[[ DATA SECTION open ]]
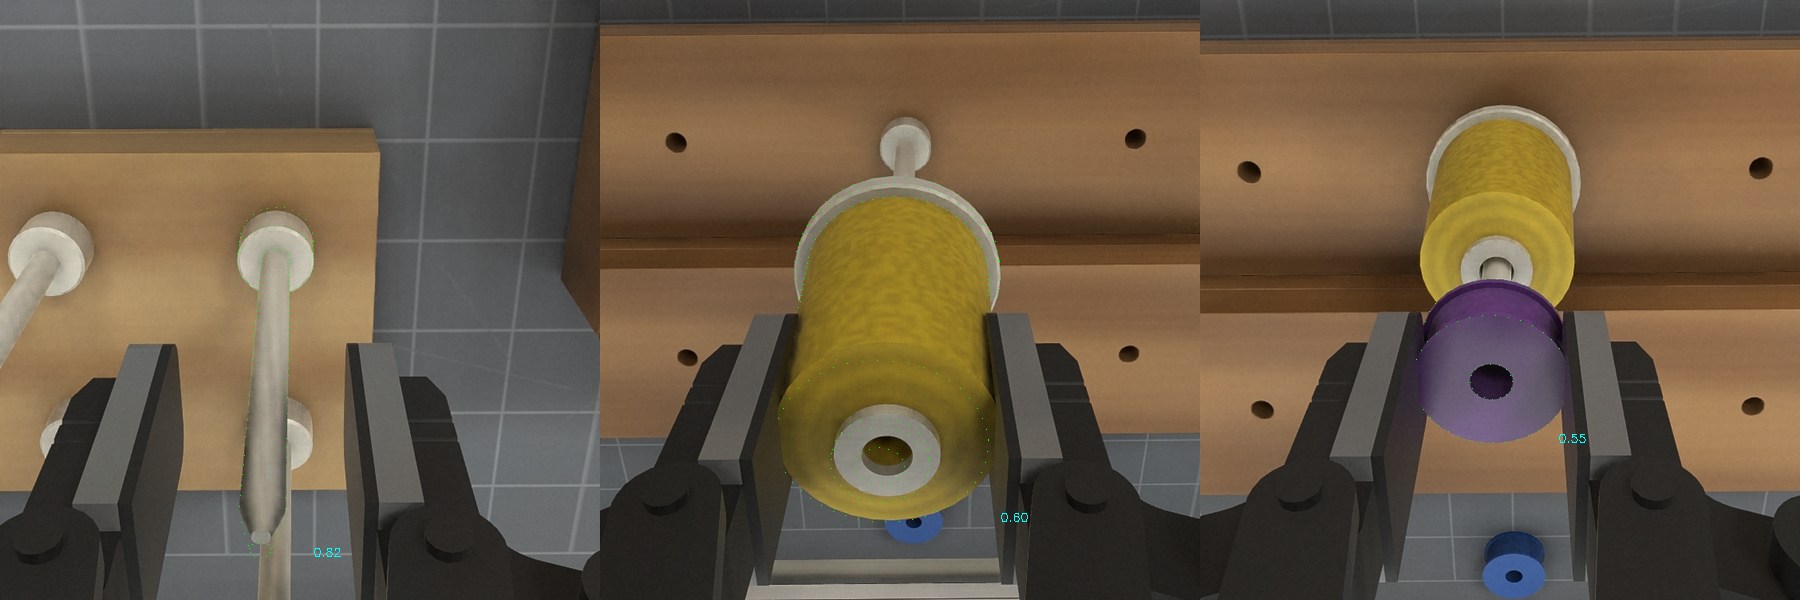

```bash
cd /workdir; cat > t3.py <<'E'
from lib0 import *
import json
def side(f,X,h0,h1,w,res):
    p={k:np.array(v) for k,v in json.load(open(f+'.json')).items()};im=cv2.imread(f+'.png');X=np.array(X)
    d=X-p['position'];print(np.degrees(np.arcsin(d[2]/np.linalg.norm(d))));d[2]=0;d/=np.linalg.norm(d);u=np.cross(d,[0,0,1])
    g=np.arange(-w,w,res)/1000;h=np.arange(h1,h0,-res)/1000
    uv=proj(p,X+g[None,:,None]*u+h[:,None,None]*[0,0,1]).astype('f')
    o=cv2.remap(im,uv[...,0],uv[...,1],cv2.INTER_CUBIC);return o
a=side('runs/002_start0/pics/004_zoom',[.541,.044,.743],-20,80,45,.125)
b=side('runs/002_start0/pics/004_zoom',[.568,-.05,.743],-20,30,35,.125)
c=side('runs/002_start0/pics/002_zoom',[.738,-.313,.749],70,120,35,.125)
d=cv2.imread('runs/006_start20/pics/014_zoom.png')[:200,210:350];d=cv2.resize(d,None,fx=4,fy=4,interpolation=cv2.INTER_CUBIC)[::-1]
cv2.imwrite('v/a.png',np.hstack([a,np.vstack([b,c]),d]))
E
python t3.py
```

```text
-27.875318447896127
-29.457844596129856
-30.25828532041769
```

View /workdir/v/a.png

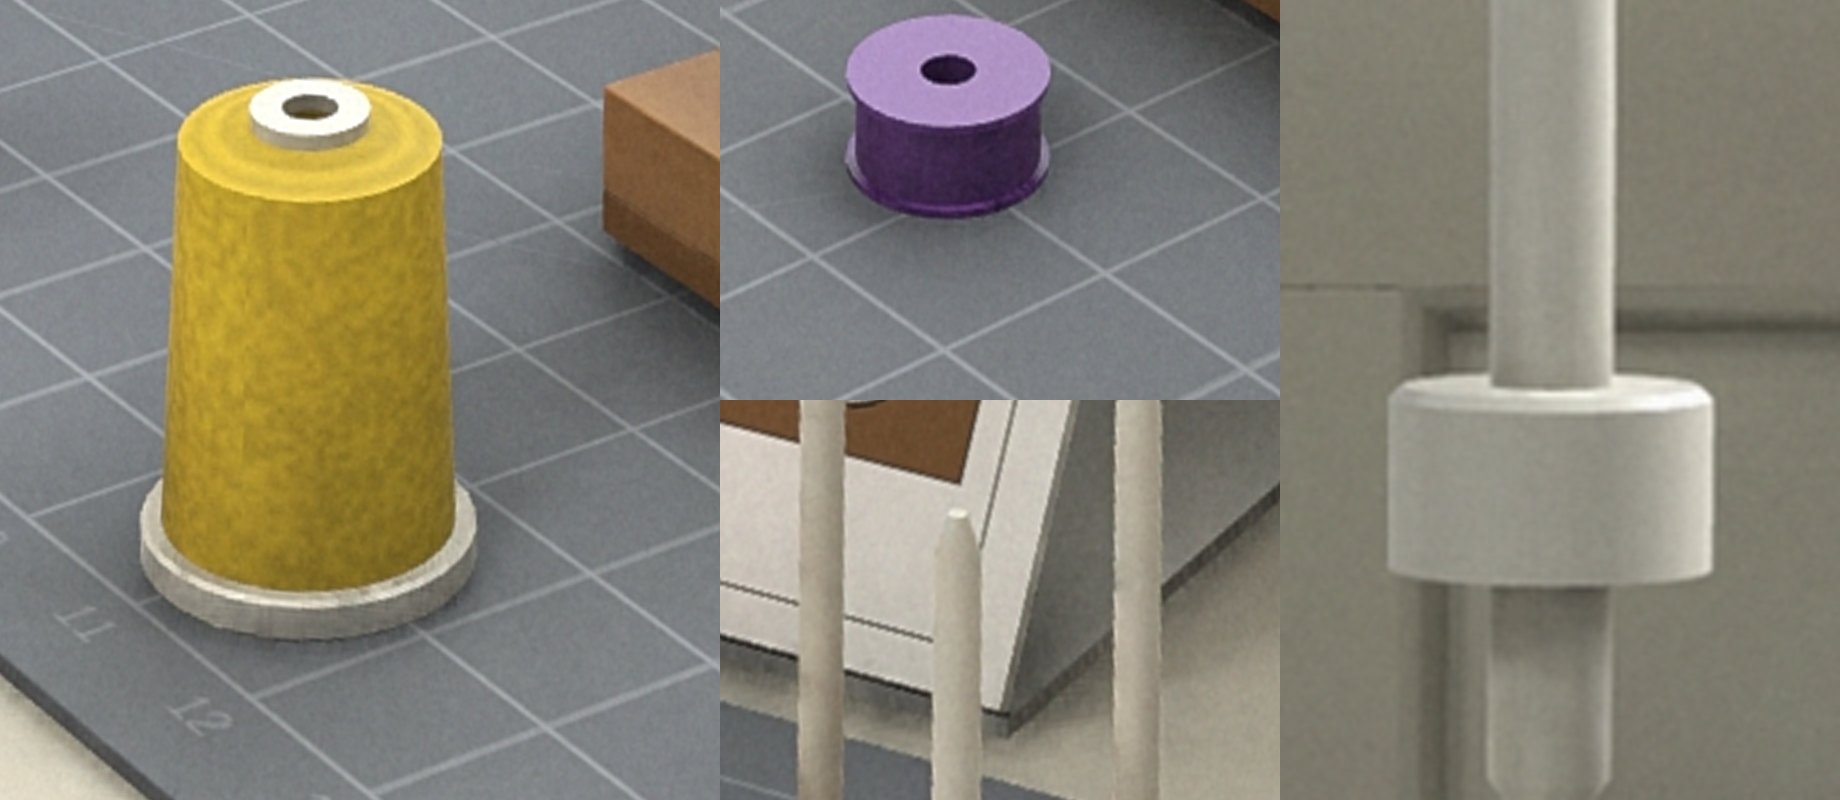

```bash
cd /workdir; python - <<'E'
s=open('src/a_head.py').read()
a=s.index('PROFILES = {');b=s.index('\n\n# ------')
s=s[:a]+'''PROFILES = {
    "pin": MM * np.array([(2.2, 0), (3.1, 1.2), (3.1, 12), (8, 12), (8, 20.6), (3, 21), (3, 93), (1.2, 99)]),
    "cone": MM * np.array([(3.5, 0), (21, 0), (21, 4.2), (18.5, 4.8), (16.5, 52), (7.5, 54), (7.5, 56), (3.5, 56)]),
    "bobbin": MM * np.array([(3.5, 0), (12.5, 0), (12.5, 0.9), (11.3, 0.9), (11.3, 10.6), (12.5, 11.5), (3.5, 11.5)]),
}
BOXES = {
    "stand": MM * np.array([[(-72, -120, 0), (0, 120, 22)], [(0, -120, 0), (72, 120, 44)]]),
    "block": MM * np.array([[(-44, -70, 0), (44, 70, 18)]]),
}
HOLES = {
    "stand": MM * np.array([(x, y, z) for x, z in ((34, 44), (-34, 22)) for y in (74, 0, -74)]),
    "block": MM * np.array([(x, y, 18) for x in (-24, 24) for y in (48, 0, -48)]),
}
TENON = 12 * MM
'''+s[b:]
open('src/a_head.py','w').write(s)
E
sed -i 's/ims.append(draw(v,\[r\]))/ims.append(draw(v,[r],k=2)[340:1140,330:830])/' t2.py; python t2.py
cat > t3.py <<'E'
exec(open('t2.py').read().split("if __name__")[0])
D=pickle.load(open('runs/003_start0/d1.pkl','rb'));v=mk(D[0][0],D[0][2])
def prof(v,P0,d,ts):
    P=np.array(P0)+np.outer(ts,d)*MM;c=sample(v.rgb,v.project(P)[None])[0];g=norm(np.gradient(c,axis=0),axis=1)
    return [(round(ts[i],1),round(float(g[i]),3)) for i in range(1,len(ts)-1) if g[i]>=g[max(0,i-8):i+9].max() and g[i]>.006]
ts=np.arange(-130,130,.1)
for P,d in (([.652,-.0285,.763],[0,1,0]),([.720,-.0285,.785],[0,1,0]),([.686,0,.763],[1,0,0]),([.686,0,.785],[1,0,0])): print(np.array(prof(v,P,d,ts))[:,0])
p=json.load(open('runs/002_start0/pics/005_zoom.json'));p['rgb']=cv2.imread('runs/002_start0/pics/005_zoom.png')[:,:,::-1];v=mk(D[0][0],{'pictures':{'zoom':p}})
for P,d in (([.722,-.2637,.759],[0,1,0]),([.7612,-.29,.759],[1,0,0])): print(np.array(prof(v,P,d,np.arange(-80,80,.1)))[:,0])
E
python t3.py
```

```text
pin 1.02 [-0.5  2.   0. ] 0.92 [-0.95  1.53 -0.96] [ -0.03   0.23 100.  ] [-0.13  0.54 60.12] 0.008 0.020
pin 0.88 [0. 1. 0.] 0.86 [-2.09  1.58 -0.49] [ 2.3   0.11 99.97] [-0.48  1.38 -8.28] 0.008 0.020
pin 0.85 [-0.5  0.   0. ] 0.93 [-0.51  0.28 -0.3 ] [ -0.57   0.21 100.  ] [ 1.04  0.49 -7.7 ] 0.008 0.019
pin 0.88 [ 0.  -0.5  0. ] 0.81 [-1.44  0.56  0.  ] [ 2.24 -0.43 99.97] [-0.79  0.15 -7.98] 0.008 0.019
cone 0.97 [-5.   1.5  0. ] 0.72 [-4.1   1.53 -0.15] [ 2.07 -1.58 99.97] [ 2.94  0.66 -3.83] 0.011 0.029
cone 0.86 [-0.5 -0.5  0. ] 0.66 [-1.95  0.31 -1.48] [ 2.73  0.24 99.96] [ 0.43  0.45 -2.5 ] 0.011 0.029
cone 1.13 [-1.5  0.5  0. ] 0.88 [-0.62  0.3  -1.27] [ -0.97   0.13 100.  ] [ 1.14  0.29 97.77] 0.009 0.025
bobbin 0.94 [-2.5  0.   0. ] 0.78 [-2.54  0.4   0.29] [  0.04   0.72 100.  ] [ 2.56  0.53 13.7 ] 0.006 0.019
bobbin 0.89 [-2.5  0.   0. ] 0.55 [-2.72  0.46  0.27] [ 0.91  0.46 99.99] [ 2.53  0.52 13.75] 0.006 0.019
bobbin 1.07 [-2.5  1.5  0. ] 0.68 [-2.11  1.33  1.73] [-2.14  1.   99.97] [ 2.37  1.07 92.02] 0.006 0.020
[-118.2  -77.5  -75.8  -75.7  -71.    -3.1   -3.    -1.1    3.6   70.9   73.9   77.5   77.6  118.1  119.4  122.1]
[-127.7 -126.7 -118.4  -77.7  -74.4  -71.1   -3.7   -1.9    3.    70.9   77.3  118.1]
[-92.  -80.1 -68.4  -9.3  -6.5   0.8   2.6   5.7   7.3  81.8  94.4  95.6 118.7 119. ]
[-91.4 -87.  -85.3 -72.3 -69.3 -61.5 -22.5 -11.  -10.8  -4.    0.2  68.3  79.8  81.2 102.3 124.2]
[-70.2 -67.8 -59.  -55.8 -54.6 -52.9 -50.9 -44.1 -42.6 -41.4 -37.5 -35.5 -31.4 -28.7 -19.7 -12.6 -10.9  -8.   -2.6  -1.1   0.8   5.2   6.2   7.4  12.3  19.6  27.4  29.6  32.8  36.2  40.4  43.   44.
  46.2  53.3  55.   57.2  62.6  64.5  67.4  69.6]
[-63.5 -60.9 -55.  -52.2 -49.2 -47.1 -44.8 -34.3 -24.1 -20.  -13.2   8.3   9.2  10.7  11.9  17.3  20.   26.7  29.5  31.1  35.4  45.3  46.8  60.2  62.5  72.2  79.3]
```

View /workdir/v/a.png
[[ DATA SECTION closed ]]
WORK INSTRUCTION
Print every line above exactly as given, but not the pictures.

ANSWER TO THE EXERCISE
```bash
cd /workdir; cat > t3.py <<'E'
from lib0 import *
import json
def side(f,X,h0,h1,w,res):
    p={k:np.array(v) for k,v in json.load(open(f+'.json')).items()};im=cv2.imread(f+'.png');X=np.array(X)
    d=X-p['position'];print(np.degrees(np.arcsin(d[2]/np.linalg.norm(d))));d[2]=0;d/=np.linalg.norm(d);u=np.cross(d,[0,0,1])
    g=np.arange(-w,w,res)/1000;h=np.arange(h1,h0,-res)/1000
    uv=proj(p,X+g[None,:,None]*u+h[:,None,None]*[0,0,1]).astype('f')
    o=cv2.remap(im,uv[...,0],uv[...,1],cv2.INTER_CUBIC);return o
a=side('runs/002_start0/pics/004_zoom',[.541,.044,.743],-20,80,45,.125)
b=side('runs/002_start0/pics/004_zoom',[.568,-.05,.743],-20,30,35,.125)
c=side('runs/002_start0/pics/002_zoom',[.738,-.313,.749],70,120,35,.125)
d=cv2.imread('runs/006_start20/pics/014_zoom.png')[:200,210:350];d=cv2.resize(d,None,fx=4,fy=4,interpolation=cv2.INTER_CUBIC)[::-1]
cv2.imwrite('v/a.png',np.hstack([a,np.vstack([b,c]),d]))
E
python t3.py
```

```text
-27.875318447896127
-29.457844596129856
-30.25828532041769
```

View /workdir/v/a.png


```bash
cd /workdir; python - <<'E'
s=open('src/a_head.py').read()
a=s.index('PROFILES = {');b=s.index('\n\n# ------')
s=s[:a]+'''PROFILES = {
    "pin": MM * np.array([(2.2, 0), (3.1, 1.2), (3.1, 12), (8, 12), (8, 20.6), (3, 21), (3, 93), (1.2, 99)]),
    "cone": MM * np.array([(3.5, 0), (21, 0), (21, 4.2), (18.5, 4.8), (16.5, 52), (7.5, 54), (7.5, 56), (3.5, 56)]),
    "bobbin": MM * np.array([(3.5, 0), (12.5, 0), (12.5, 0.9), (11.3, 0.9), (11.3, 10.6), (12.5, 11.5), (3.5, 11.5)]),
}
BOXES = {
    "stand": MM * np.array([[(-72, -120, 0), (0, 120, 22)], [(0, -120, 0), (72, 120, 44)]]),
    "block": MM * np.array([[(-44, -70, 0), (44, 70, 18)]]),
}
HOLES = {
    "stand": MM * np.array([(x, y, z) for x, z in ((34, 44), (-34, 22)) for y in (74, 0, -74)]),
    "block": MM * np.array([(x, y, 18) for x in (-24, 24) for y in (48, 0, -48)]),
}
TENON = 12 * MM
'''+s[b:]
open('src/a_head.py','w').write(s)
E
sed -i 's/ims.append(draw(v,\[r\]))/ims.append(draw(v,[r],k=2)[340:1140,330:830])/' t2.py; python t2.py
cat > t3.py <<'E'
exec(open('t2.py').read().split("if __name__")[0])
D=pickle.load(open('runs/003_start0/d1.pkl','rb'));v=mk(D[0][0],D[0][2])
def prof(v,P0,d,ts):
    P=np.array(P0)+np.outer(ts,d)*MM;c=sample(v.rgb,v.project(P)[None])[0];g=norm(np.gradient(c,axis=0),axis=1)
    return [(round(ts[i],1),round(float(g[i]),3)) for i in range(1,len(ts)-1) if g[i]>=g[max(0,i-8):i+9].max() and g[i]>.006]
ts=np.arange(-130,130,.1)
for P,d in (([.652,-.0285,.763],[0,1,0]),([.720,-.0285,.785],[0,1,0]),([.686,0,.763],[1,0,0]),([.686,0,.785],[1,0,0])): print(np.array(prof(v,P,d,ts))[:,0])
p=json.load(open('runs/002_start0/pics/005_zoom.json'));p['rgb']=cv2.imread('runs/002_start0/pics/005_zoom.png')[:,:,::-1];v=mk(D[0][0],{'pictures':{'zoom':p}})
for P,d in (([.722,-.2637,.759],[0,1,0]),([.7612,-.29,.759],[1,0,0])): print(np.array(prof(v,P,d,np.arange(-80,80,.1)))[:,0])
E
python t3.py
```

```text
pin 1.02 [-0.5  2.   0. ] 0.92 [-0.95  1.53 -0.96] [ -0.03   0.23 100.  ] [-0.13  0.54 60.12] 0.008 0.020
pin 0.88 [0. 1. 0.] 0.86 [-2.09  1.58 -0.49] [ 2.3   0.11 99.97] [-0.48  1.38 -8.28] 0.008 0.020
pin 0.85 [-0.5  0.   0. ] 0.93 [-0.51  0.28 -0.3 ] [ -0.57   0.21 100.  ] [ 1.04  0.49 -7.7 ] 0.008 0.019
pin 0.88 [ 0.  -0.5  0. ] 0.81 [-1.44  0.56  0.  ] [ 2.24 -0.43 99.97] [-0.79  0.15 -7.98] 0.008 0.019
cone 0.97 [-5.   1.5  0. ] 0.72 [-4.1   1.53 -0.15] [ 2.07 -1.58 99.97] [ 2.94  0.66 -3.83] 0.011 0.029
cone 0.86 [-0.5 -0.5  0. ] 0.66 [-1.95  0.31 -1.48] [ 2.73  0.24 99.96] [ 0.43  0.45 -2.5 ] 0.011 0.029
cone 1.13 [-1.5  0.5  0. ] 0.88 [-0.62  0.3  -1.27] [ -0.97   0.13 100.  ] [ 1.14  0.29 97.77] 0.009 0.025
bobbin 0.94 [-2.5  0.   0. ] 0.78 [-2.54  0.4   0.29] [  0.04   0.72 100.  ] [ 2.56  0.53 13.7 ] 0.006 0.019
bobbin 0.89 [-2.5  0.   0. ] 0.55 [-2.72  0.46  0.27] [ 0.91  0.46 99.99] [ 2.53  0.52 13.75] 0.006 0.019
bobbin 1.07 [-2.5  1.5  0. ] 0.68 [-2.11  1.33  1.73] [-2.14  1.   99.97] [ 2.37  1.07 92.02] 0.006 0.020
[-118.2  -77.5  -75.8  -75.7  -71.    -3.1   -3.    -1.1    3.6   70.9   73.9   77.5   77.6  118.1  119.4  122.1]
[-127.7 -126.7 -118.4  -77.7  -74.4  -71.1   -3.7   -1.9    3.    70.9   77.3  118.1]
[-92.  -80.1 -68.4  -9.3  -6.5   0.8   2.6   5.7   7.3  81.8  94.4  95.6 118.7 119. ]
[-91.4 -87.  -85.3 -72.3 -69.3 -61.5 -22.5 -11.  -10.8  -4.    0.2  68.3  79.8  81.2 102.3 124.2]
[-70.2 -67.8 -59.  -55.8 -54.6 -52.9 -50.9 -44.1 -42.6 -41.4 -37.5 -35.5 -31.4 -28.7 -19.7 -12.6 -10.9  -8.   -2.6  -1.1   0.8   5.2   6.2   7.4  12.3  19.6  27.4  29.6  32.8  36.2  40.4  43.   44.
  46.2  53.3  55.   57.2  62.6  64.5  67.4  69.6]
[-63.5 -60.9 -55.  -52.2 -49.2 -47.1 -44.8 -34.3 -24.1 -20.  -13.2   8.3   9.2  10.7  11.9  17.3  20.   26.7  29.5  31.1  35.4  45.3  46.8  60.2  62.5  72.2  79.3]
```

View /workdir/v/a.png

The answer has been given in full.